According to Children’s Mental Health Ontario, 70 percent of mental health programs begin during childhood or adolescence. Compounding that, North said youth who are trying to get help are faced with barrier after barrier, including “unacceptable” wait times of up to a year to see a doctor. 

“According to the World Health Organization, mental health disorders will be the world’s leading cause of disability by 2030 and the consequences of failing to address adolescent mental health conditions extend to adulthood, impairing both physical and mental health and limiting opportunities to lead fulfilling lives as adults,” said North. 

She pointed out the demand for mental health services has only grown since the beginning of the COVID-19 pandemic and now an “over-taxed” system is having trouble keeping up. 

“Young people are not okay,” said North. 

She asked for district council to support some of the start-up costs for the project.
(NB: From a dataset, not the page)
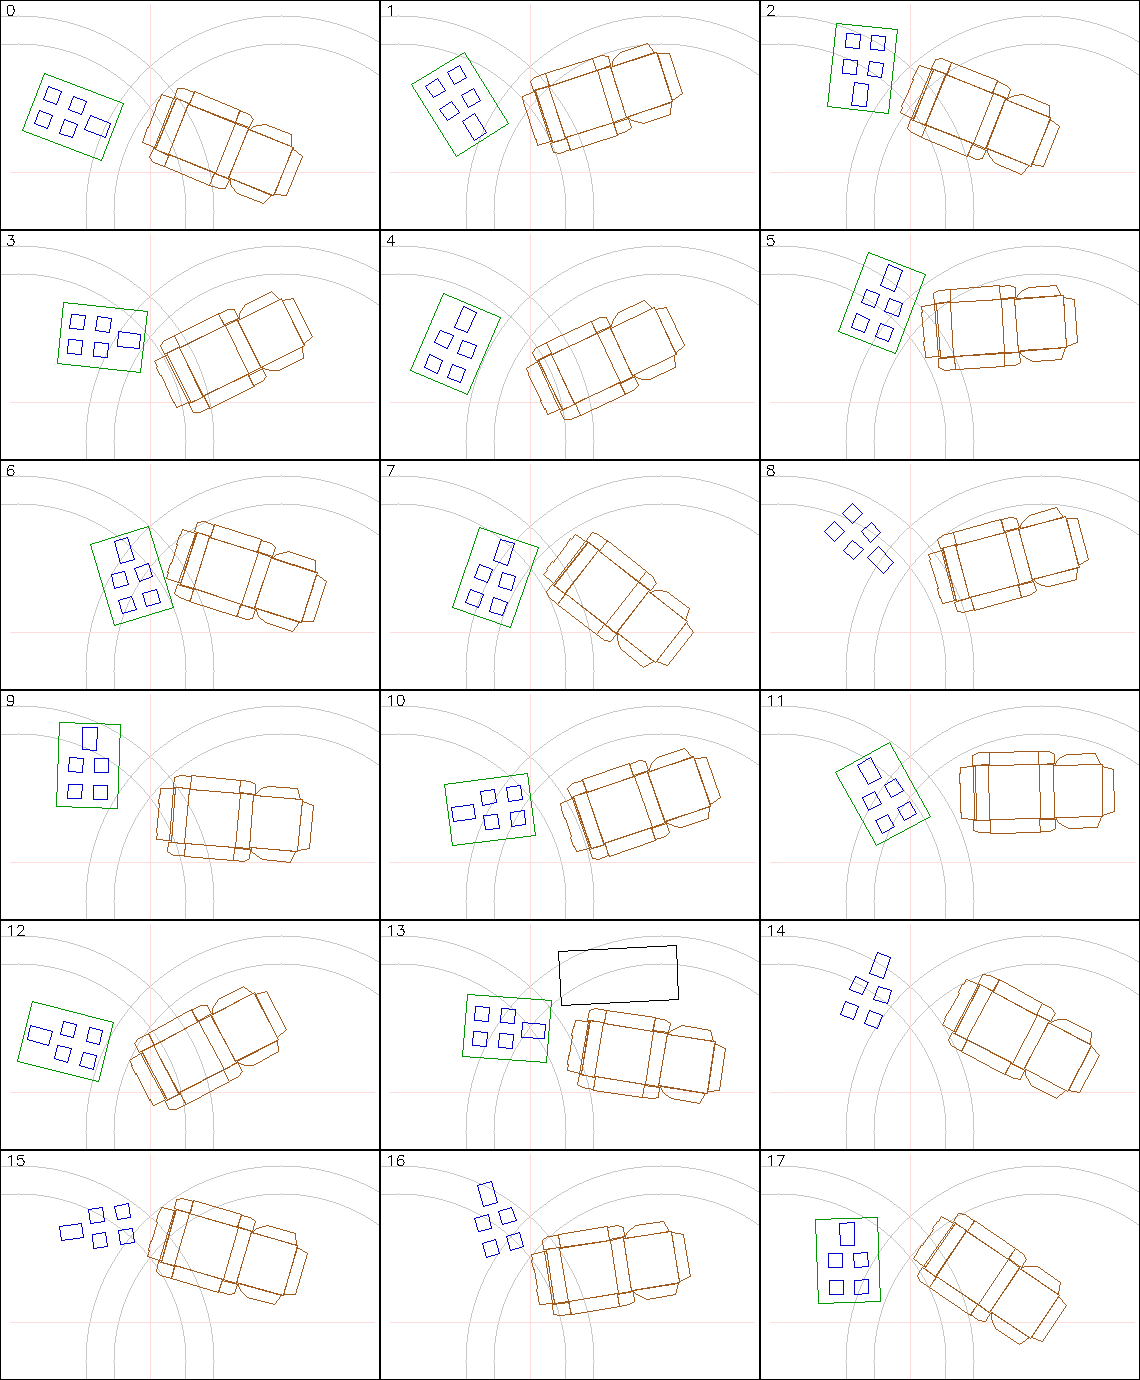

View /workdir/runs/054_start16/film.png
North estimated the first year of the hub will cost around $300,000 with $191,000 already accounted for through grants and fundraising. 

“We’re absolutely confident that with the relationship we’re already forging with Youth Wellness Hubs Ontario that we may be considered, very soon, to become a provincially funded hub,” added North. 

However, the issue is they need to prove they’re worthy of the funding in a competitive environment. 

She asked the district to contribute $100,000 to the project. Mayor of Lake of Bays Terry Glover, chair of the committee, said council will have to get district staff to investigate how this could be funded since it’s not included in the district’s 2024 budget.